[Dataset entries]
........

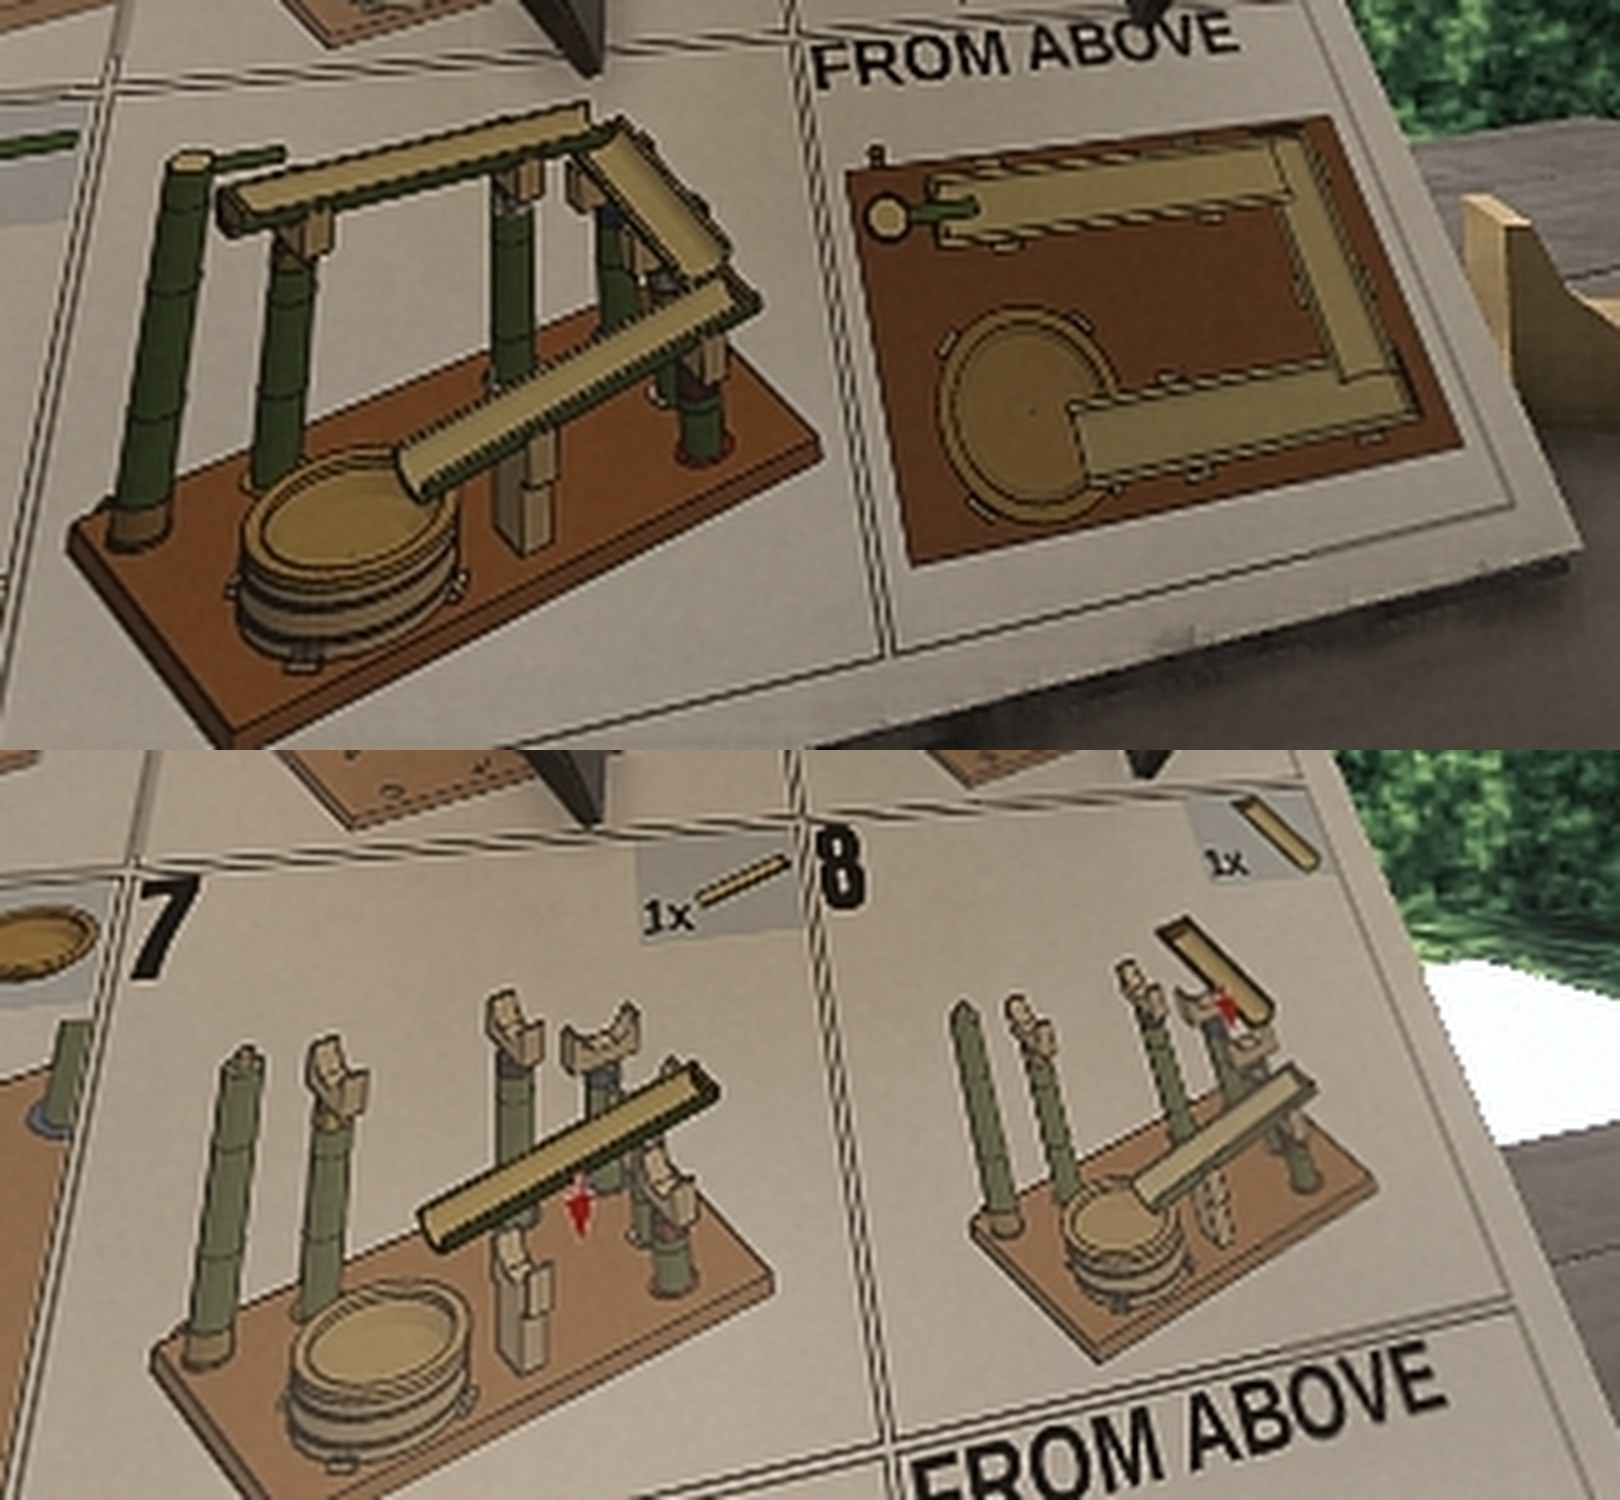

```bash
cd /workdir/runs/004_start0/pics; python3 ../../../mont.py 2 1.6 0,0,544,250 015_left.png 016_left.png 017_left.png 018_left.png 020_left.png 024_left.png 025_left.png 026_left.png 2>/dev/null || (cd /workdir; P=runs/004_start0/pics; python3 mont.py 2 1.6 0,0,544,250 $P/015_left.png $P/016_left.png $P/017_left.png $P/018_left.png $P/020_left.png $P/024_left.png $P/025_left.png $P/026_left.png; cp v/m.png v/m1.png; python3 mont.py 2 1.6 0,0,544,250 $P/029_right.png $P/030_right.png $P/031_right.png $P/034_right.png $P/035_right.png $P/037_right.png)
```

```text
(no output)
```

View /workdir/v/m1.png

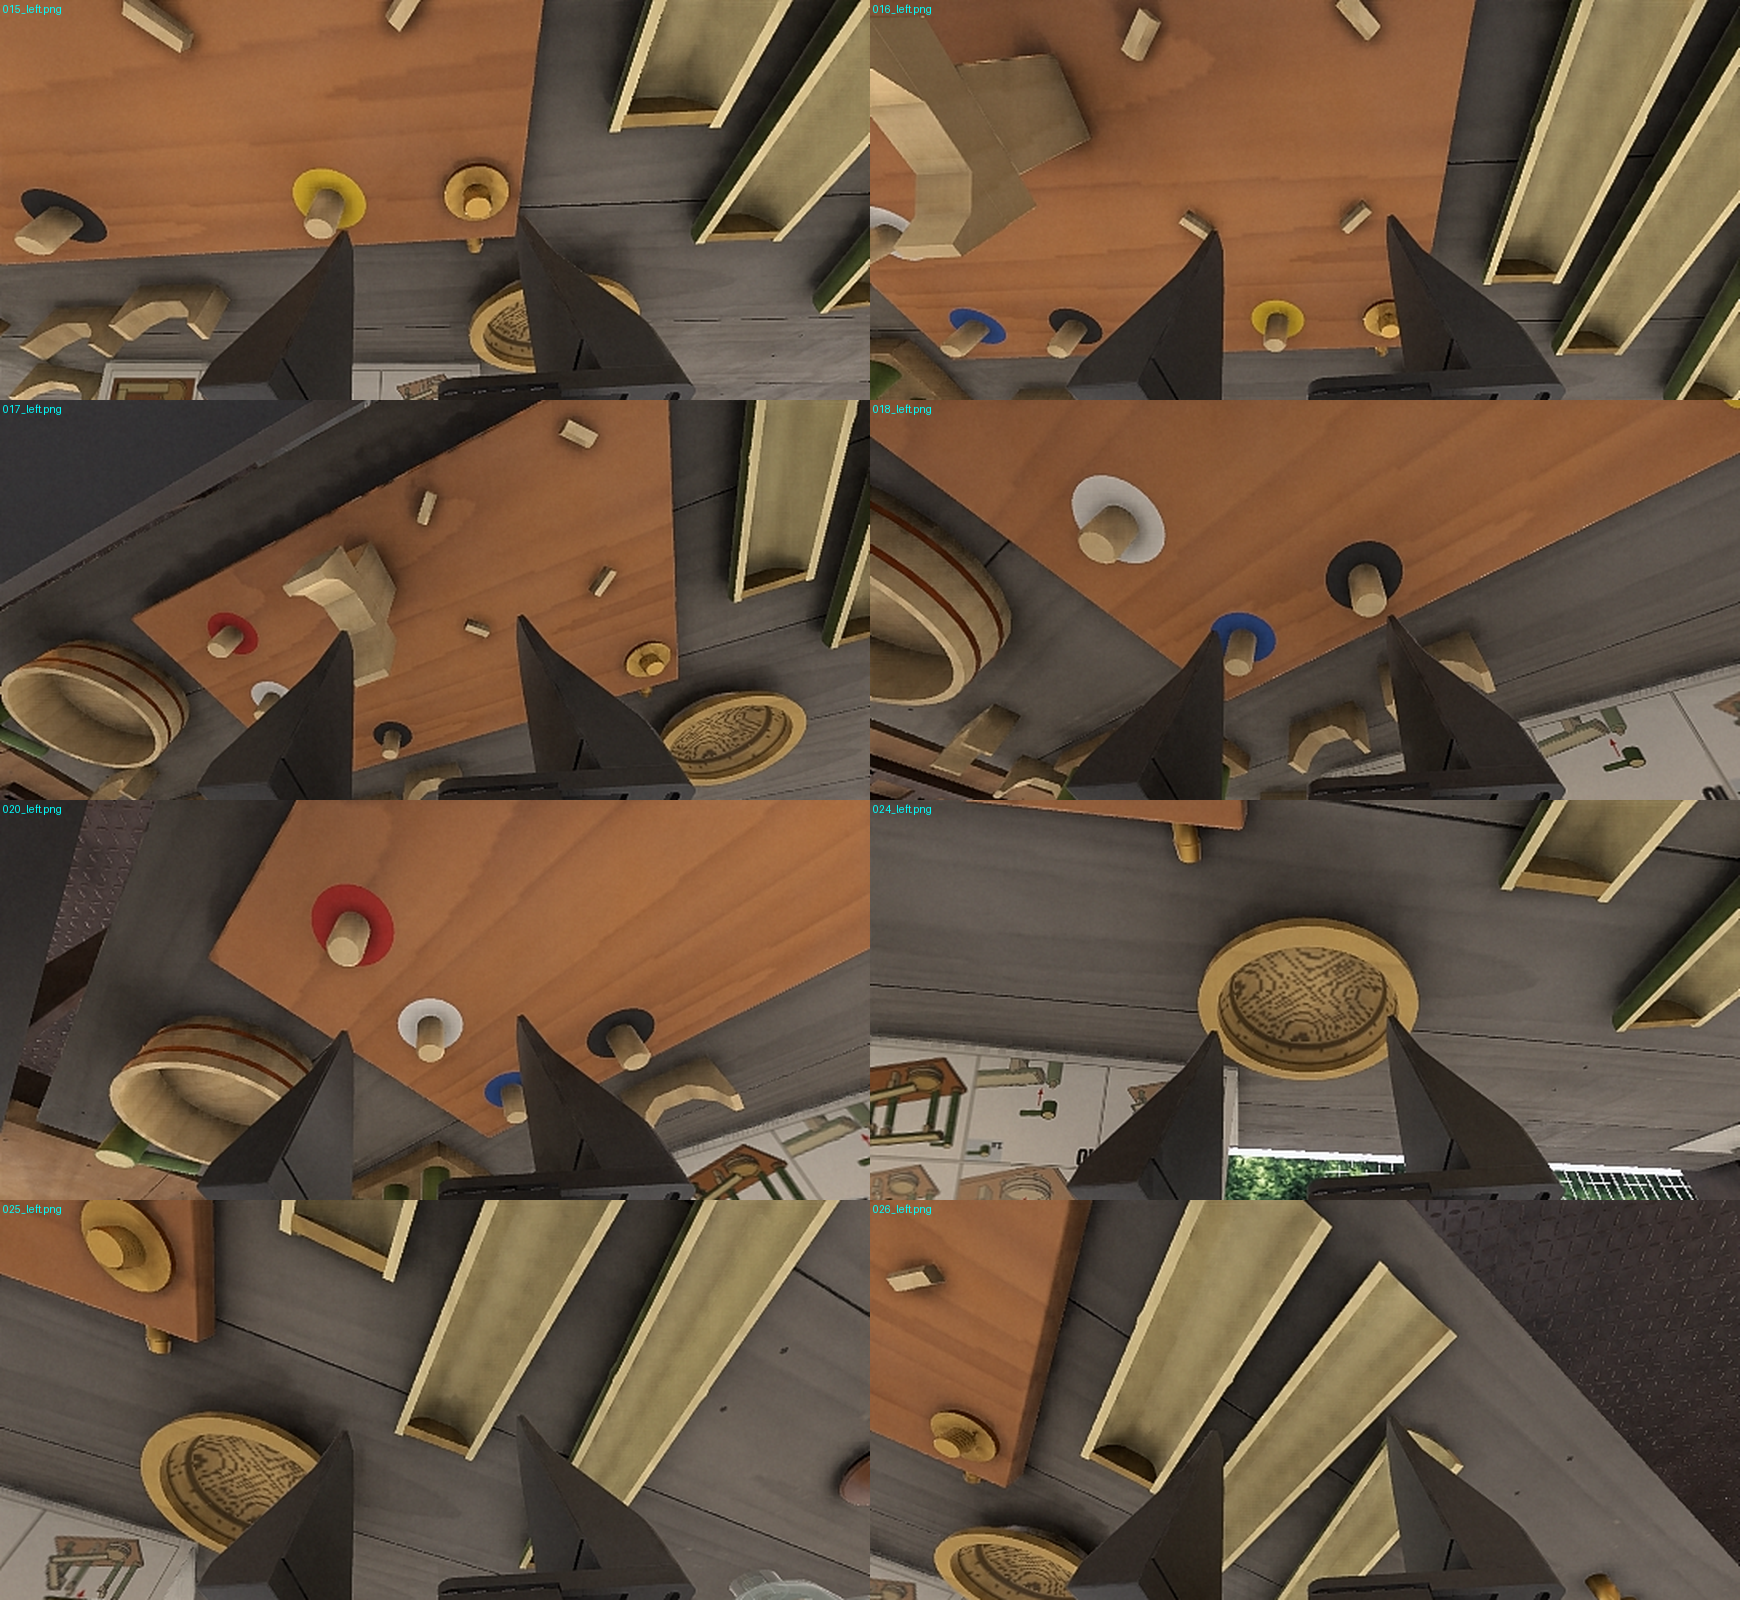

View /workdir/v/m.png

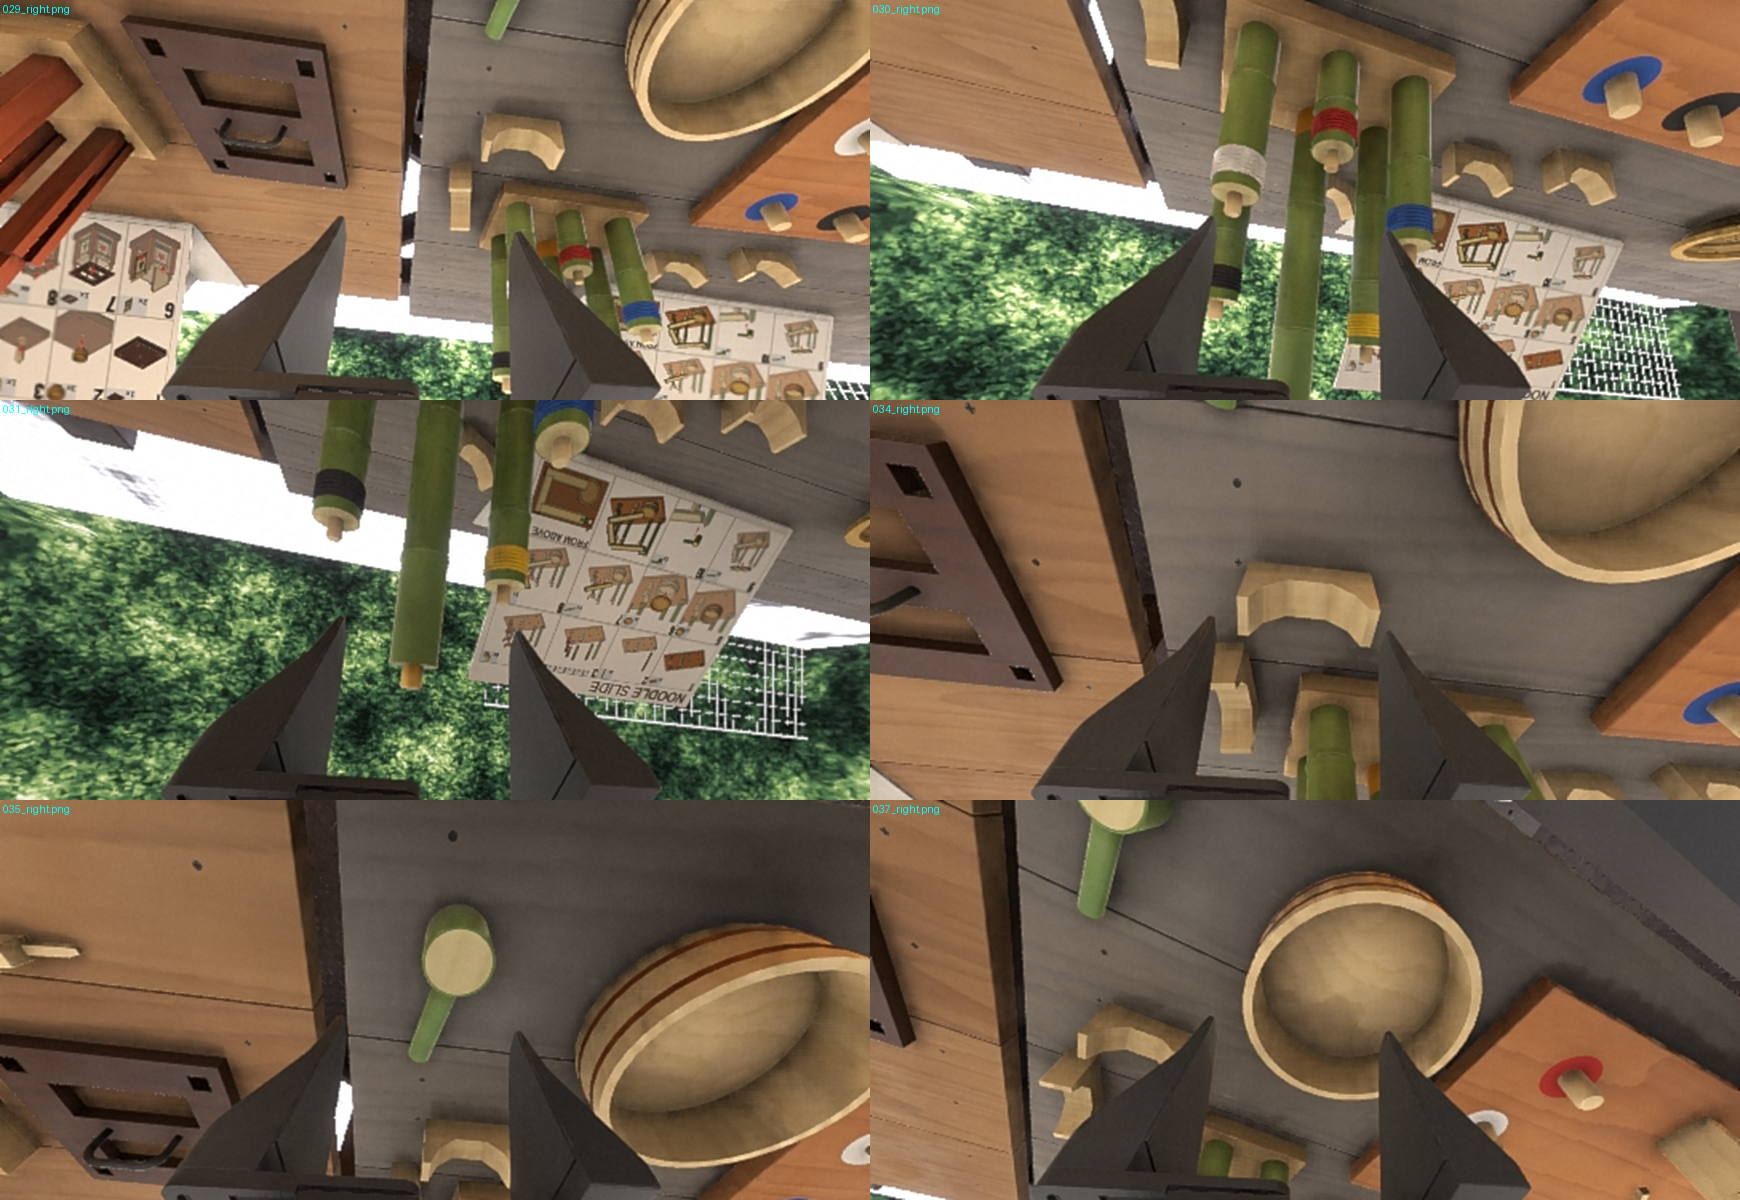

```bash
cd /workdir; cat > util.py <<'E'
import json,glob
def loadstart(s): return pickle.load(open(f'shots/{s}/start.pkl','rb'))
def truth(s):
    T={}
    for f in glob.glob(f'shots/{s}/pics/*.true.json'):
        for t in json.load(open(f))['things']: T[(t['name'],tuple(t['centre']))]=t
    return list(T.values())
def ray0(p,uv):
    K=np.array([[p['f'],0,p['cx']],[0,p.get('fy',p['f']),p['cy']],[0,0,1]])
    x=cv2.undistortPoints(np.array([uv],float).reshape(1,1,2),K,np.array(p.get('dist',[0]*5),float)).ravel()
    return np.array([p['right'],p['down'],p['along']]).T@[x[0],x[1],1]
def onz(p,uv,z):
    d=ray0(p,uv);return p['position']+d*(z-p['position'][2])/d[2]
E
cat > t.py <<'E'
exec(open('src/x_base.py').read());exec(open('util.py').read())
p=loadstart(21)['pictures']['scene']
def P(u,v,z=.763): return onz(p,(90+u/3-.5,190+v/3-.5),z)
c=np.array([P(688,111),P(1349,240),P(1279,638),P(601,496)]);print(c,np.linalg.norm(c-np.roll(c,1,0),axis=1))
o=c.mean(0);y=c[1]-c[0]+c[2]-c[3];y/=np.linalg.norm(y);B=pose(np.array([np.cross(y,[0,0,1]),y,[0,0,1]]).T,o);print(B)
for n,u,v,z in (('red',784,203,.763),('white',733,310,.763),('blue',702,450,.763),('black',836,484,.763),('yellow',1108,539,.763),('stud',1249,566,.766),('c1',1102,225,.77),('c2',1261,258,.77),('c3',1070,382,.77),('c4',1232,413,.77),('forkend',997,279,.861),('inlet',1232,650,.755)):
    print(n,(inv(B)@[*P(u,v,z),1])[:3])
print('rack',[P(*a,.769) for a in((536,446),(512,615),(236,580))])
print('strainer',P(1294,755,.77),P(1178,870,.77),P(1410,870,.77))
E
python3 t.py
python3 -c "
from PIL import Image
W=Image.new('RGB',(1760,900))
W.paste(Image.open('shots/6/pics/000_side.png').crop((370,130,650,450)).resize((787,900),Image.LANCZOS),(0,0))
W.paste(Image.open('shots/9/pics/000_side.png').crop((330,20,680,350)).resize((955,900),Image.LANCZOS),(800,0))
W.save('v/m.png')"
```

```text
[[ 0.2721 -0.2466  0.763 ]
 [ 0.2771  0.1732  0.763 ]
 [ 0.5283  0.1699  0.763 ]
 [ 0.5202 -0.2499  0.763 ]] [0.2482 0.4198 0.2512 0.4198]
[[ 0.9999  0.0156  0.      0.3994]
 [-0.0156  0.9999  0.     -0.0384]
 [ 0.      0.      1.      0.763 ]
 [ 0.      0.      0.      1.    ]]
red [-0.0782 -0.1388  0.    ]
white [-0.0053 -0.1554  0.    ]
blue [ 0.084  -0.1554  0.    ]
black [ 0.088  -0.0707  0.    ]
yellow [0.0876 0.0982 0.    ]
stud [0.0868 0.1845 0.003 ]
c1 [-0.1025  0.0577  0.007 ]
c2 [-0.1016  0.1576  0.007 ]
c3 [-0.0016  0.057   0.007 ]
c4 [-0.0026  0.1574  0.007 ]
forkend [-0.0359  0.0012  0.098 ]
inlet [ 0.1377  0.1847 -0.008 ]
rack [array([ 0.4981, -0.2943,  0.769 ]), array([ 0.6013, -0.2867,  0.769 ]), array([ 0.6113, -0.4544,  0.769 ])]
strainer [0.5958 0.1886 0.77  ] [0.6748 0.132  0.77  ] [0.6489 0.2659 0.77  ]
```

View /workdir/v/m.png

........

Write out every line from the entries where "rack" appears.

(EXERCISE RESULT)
print('rack',[P(*a,.769) for a in((536,446),(512,615),(236,580))])
rack [array([ 0.4981, -0.2943,  0.769 ]), array([ 0.6013, -0.2867,  0.769 ]), array([ 0.6113, -0.4544,  0.769 ])]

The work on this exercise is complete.